Former Vice President Paa Kwesi Amissah Arthur
Former Vice President Paa Kwesi Amissah Arthur is entitled to some courtesies such as obeisance because he served as the Number Two Gentleman of the nation. It does not matter whether he failed to leave a mark in his trail or even impact positively on the economy of the country.
To have unfettered access to the courtesies however, he must exhibit a high sense of dignity when speaking in public. In the case that he slips in arranging his thoughts in a manner as to expose his ignorance or mischief, he is bound to suffer the untold consequences in the peculiar Ghanaian political circumstance.
In his bid to be relevant in the Ghanaian political dispensation, he feels obliged to speak out on important national issues. In his every effort in that direction, however, he has largely ended up becoming a laughing stock; failing woefully.
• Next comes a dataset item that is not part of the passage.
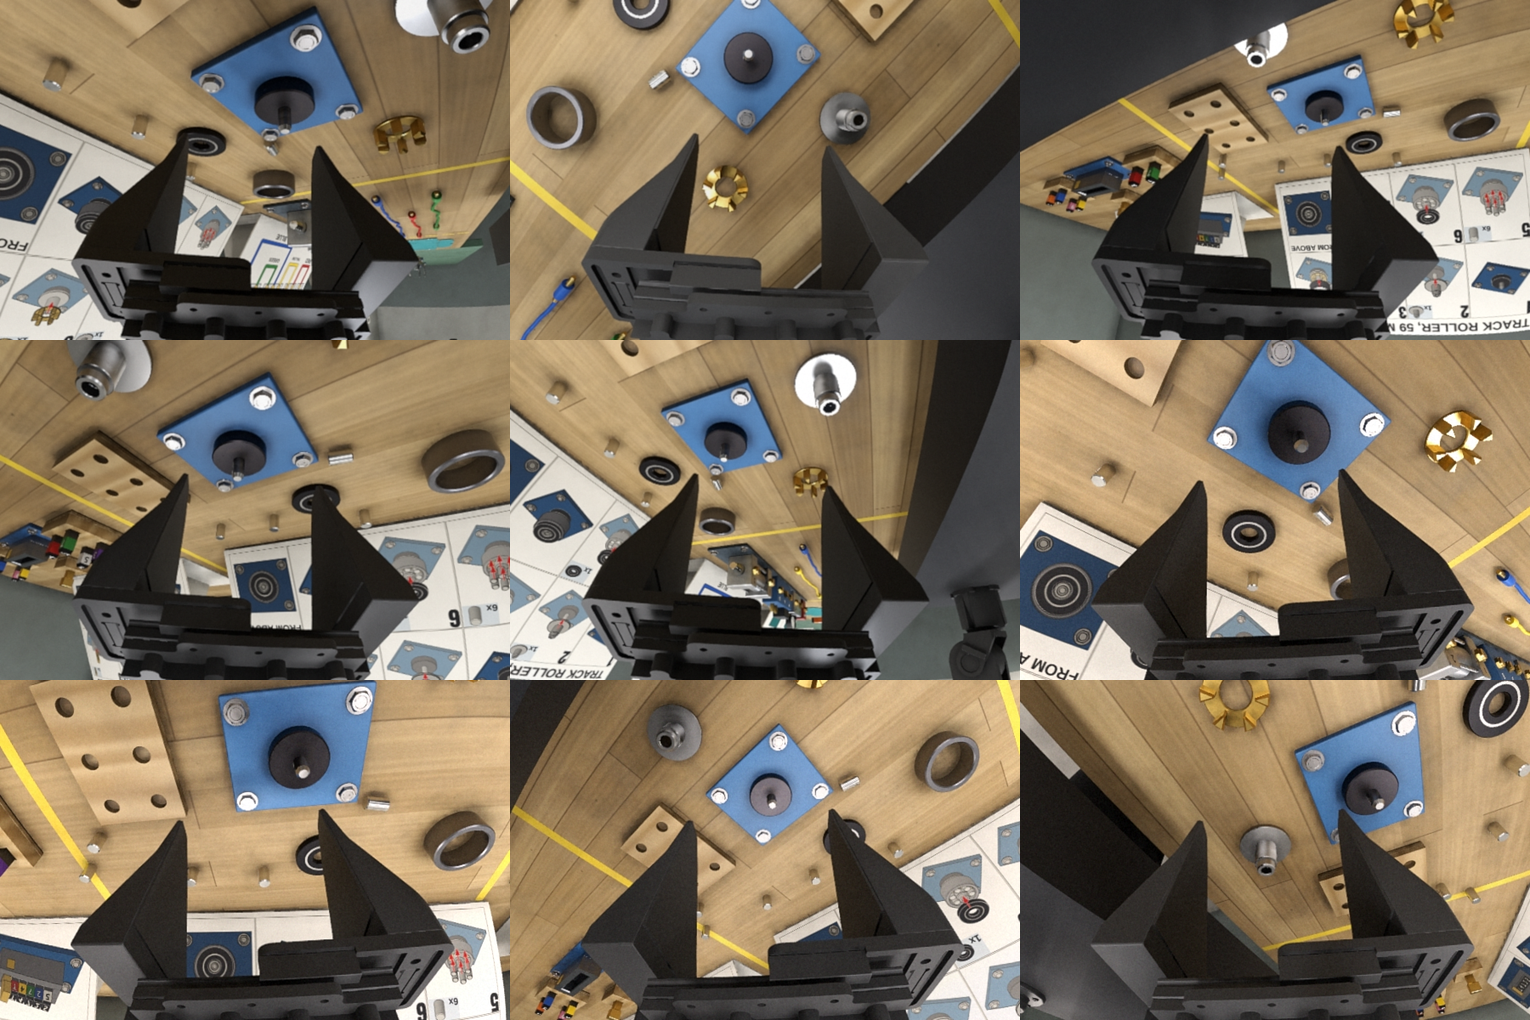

Last week, he tried taking a swipe at the ‘Ghana Beyond Aid’ – the new mantra and failed humiliatingly. The refrain has within the short period that it was mooted by the President caused unrest in NDC quarters – another project whose success would deal them a long term blow as has the free SHS done.
Paa Kwesi Amissah Arthur with the 107 questions posed by his successor Vice President Mahamudu Bawumia still outstanding, has jumped into the fray condemning the mantra as an undoable rhetoric.
Like the free SHS it is doable because the originator of it has a track record of making good his promises and visions.
Paa Kwesi clearly does not either understand the ‘Ghana Beyond Aid’ vision or he is just being politically mischievous – a new trait he appears to have acquired recently as he learns the rope of propaganda.
Trying to be relevant can be a difficult enterprise. Not even the capable hands in the NDC are making headway in these difficult times in the party’s history let alone the likes of the former Vice President whose place is certainly not in politics especially the propaganda-driven type.
He threw a bad analogy when he said a gift from Microsoft should be rejected if ‘Ghana Beyond Aid’ should hold.
Clearly the Vice President makes many of us wonder how a person of his mould was able to hold the exalted office of Vice President for that long. Anyway the fallouts were obvious: a tattered economy which the new government tries hard to chart a new productive course away from.
Gifts differ from the aid we go seeking for our budgets and policies. The idea is to eventually use our resources to achieve our economic goals without recourse to foreign sources. This we can do by reducing to the barest minimum the incidence of corruption in our body politics and keeping away pessimists like Amissah Arthur from the throttles of governance.
It takes a visionary leadership to change the course of a country’s history. When such leaders are at the throttles, their ways daze those who when it was their turn failed to live up to expectation. Now that they are away from the helm, their stock-in-trade is throwing spanners into the works.
The Paa Amissah Arthurs of our time will fail as the ‘Ghana Beyond Aid’ comes to fruition for the benefit of all Ghanaians, a move worthy of emulation by other countries used to begging for aid.
The march towards an aidless Ghana has begun: notice has duly been served the players on the corruption field to steer clear lest they are caught and destroyed.